Abstract

To evaluate the effect of discordant empirical therapy on outcome in bacteremic pneumococcal community-acquired pneumonia. Prospective observational study. A 600-bed teaching hospital with a reference area of 400,000 inhabitants. All patients aged > or =18 yrs with a diagnosis of community-acquired pneumonia whose blood cultures, obtained within the first 48 hrs of hospitalization, demonstrated growth of Streptococcus pneumoniae were included in the study. Discordant therapy was defined as failure to administer an antibiotic with in vitro activity against the isolated strain within 24 hrs of hospital admission. The 2002 breakpoints recommended for respiratory infections by the National Committee for Clinical Laboratory Standards were used to classify therapy. A total of 100 patients with bacteremic pneumococcal pneumonia were identified. Penicillin- and macrolide-resistant strains were identified in 29 and 18 cases, respectively. Only two strains had minimum inhibitory concentrations of >2 microg/mL for cephalosporins. Discordant therapy was documented in ten patients, five of whom died. Mortality in patients receiving concordant therapy was 14% (13 of 90). Nursing home residence (odds ratio [OR] = 14.8) and immunocompromise (OR = 11.5) were independently (p <.05) associated with discordant therapy. Risk of discordant therapy was significantly higher (p <.05) when empirical therapy did not include cefotaxime or ceftriaxone (OR = 10.4).

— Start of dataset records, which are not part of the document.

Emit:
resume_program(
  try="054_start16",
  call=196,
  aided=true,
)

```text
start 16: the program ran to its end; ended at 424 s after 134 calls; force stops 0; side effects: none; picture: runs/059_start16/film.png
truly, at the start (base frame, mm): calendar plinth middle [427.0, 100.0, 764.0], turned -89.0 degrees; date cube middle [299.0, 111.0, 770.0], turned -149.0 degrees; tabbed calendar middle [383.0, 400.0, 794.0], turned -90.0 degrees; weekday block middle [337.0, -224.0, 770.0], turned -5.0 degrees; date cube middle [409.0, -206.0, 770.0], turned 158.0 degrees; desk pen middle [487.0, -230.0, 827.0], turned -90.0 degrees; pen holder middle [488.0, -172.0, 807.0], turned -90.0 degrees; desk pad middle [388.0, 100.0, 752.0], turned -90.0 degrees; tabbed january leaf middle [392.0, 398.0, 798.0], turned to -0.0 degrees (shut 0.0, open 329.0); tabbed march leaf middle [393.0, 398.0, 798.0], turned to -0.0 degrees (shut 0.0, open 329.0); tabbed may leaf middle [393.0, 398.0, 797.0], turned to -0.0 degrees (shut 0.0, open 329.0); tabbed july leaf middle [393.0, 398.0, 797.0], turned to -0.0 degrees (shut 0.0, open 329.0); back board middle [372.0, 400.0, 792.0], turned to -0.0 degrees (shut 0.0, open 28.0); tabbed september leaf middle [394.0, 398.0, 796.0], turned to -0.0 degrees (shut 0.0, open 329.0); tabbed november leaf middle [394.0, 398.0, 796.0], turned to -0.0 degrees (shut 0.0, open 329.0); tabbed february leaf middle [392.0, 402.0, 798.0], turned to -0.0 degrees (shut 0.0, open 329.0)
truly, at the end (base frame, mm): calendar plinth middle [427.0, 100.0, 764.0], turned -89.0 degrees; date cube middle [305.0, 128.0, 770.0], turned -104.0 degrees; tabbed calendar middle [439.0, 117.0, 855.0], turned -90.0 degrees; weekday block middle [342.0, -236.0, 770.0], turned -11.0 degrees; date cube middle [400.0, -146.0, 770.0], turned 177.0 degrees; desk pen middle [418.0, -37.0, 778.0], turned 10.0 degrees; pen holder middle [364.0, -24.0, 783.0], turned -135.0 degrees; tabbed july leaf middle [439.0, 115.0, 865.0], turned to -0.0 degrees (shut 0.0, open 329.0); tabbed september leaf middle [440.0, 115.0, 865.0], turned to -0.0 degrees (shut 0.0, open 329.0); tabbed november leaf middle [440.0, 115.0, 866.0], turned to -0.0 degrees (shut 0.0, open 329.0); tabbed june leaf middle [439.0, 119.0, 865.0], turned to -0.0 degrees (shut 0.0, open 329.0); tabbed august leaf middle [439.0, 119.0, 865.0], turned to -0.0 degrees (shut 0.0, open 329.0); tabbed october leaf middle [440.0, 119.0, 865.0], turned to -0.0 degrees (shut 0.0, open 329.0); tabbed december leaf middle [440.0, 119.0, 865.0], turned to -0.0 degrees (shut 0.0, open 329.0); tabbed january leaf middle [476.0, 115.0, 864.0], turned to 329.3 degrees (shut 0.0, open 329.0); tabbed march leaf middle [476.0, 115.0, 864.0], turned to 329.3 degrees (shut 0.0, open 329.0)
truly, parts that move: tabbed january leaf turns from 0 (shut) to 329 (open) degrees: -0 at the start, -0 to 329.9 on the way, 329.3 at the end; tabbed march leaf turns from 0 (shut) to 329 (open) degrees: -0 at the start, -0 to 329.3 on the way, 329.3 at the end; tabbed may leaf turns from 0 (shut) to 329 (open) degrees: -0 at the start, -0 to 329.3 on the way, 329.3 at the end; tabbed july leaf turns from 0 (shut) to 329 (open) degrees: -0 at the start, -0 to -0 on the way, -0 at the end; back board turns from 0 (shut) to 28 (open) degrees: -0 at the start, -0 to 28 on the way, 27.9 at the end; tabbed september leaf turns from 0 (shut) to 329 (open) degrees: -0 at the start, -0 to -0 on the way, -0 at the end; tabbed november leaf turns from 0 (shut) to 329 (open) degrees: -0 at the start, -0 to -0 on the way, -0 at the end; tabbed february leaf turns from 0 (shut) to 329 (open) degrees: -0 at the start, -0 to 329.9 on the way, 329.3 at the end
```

Discordant therapy (OR = 27.3), multilobar involvement (OR = 14.2), underlying chronic obstructive pulmonary disease (OR = 9.1), and hospitalization during the previous 12 wks (OR = 7.9) were independently associated (p <.05) with death. The excess mortality for initial discordant therapy was estimated to be 35.6% (95% confidence interval, 3.73-67.4). Survival in patients with bacteremic community-acquired pneumococcal pneumonia can be improved by avoiding suboptimal therapy. Using the 2002 breakpoints, it is very unlikely that discordant therapy would be given with ceftriaxone or cefotaxime. Clinical outcome is worse in those patients receiving antimicrobial therapy that in vitro testing suggests would be ineffective.